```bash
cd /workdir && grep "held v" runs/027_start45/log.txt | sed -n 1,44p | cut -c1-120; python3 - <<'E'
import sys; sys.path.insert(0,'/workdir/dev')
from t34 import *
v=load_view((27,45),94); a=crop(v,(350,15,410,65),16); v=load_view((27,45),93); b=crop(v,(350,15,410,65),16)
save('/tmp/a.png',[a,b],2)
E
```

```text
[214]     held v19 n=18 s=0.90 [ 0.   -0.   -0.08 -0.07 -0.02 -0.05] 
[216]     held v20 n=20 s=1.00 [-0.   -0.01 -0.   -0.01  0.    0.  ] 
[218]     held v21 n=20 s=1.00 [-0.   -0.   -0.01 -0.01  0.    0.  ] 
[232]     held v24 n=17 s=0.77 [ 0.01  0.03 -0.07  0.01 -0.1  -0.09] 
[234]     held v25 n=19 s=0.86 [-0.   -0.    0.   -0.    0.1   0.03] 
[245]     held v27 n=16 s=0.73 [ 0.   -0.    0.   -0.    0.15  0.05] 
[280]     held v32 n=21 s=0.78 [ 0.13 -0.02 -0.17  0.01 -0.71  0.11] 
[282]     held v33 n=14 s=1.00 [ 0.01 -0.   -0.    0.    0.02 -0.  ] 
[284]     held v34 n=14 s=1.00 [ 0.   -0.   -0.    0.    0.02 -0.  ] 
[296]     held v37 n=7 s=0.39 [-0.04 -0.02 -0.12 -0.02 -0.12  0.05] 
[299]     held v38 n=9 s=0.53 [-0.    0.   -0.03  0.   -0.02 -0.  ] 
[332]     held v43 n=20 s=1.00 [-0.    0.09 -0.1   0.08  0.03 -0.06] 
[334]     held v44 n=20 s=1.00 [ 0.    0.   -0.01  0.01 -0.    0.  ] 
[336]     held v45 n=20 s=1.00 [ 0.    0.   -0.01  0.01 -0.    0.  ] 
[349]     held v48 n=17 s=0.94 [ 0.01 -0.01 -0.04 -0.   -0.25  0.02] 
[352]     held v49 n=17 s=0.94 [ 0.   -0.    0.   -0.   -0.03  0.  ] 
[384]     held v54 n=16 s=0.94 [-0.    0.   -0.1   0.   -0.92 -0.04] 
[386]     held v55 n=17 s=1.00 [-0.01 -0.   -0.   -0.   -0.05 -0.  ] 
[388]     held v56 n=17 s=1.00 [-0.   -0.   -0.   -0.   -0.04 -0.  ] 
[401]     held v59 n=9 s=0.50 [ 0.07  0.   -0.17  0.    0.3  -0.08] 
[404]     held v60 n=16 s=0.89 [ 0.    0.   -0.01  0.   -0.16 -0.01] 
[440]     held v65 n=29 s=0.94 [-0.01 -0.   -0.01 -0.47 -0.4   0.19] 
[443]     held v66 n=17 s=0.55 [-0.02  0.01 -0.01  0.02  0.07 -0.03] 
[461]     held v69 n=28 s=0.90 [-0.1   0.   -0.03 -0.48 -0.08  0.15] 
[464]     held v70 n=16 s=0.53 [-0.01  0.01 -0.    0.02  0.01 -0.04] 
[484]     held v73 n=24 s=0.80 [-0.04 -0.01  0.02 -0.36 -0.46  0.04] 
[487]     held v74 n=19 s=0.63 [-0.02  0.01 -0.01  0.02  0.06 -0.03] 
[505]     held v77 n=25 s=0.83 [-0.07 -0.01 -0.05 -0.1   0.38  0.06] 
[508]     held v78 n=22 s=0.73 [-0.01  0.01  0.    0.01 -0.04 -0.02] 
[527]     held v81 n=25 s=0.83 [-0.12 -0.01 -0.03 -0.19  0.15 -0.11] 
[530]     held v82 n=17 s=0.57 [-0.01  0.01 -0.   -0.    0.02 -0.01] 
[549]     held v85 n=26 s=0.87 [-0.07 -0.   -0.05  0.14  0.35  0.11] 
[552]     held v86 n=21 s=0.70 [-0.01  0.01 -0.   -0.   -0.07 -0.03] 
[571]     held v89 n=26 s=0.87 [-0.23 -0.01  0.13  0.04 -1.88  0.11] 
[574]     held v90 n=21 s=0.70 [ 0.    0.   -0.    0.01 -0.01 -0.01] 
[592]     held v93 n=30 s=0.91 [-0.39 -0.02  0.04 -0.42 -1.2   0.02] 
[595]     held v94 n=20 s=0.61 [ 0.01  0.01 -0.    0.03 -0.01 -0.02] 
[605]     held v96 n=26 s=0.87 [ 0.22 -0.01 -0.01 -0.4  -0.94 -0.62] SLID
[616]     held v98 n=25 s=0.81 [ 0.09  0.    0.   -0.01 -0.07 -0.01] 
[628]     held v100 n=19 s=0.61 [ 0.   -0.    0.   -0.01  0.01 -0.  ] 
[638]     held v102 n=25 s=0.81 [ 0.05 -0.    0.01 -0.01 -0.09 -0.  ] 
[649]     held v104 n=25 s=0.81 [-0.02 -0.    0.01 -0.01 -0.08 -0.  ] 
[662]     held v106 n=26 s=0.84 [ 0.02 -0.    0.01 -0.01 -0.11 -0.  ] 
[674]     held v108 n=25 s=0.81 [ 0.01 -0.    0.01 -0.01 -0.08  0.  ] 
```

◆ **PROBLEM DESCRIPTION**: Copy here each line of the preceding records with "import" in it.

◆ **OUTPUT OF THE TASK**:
import sys; sys.path.insert(0,'/workdir/dev')
from t34 import *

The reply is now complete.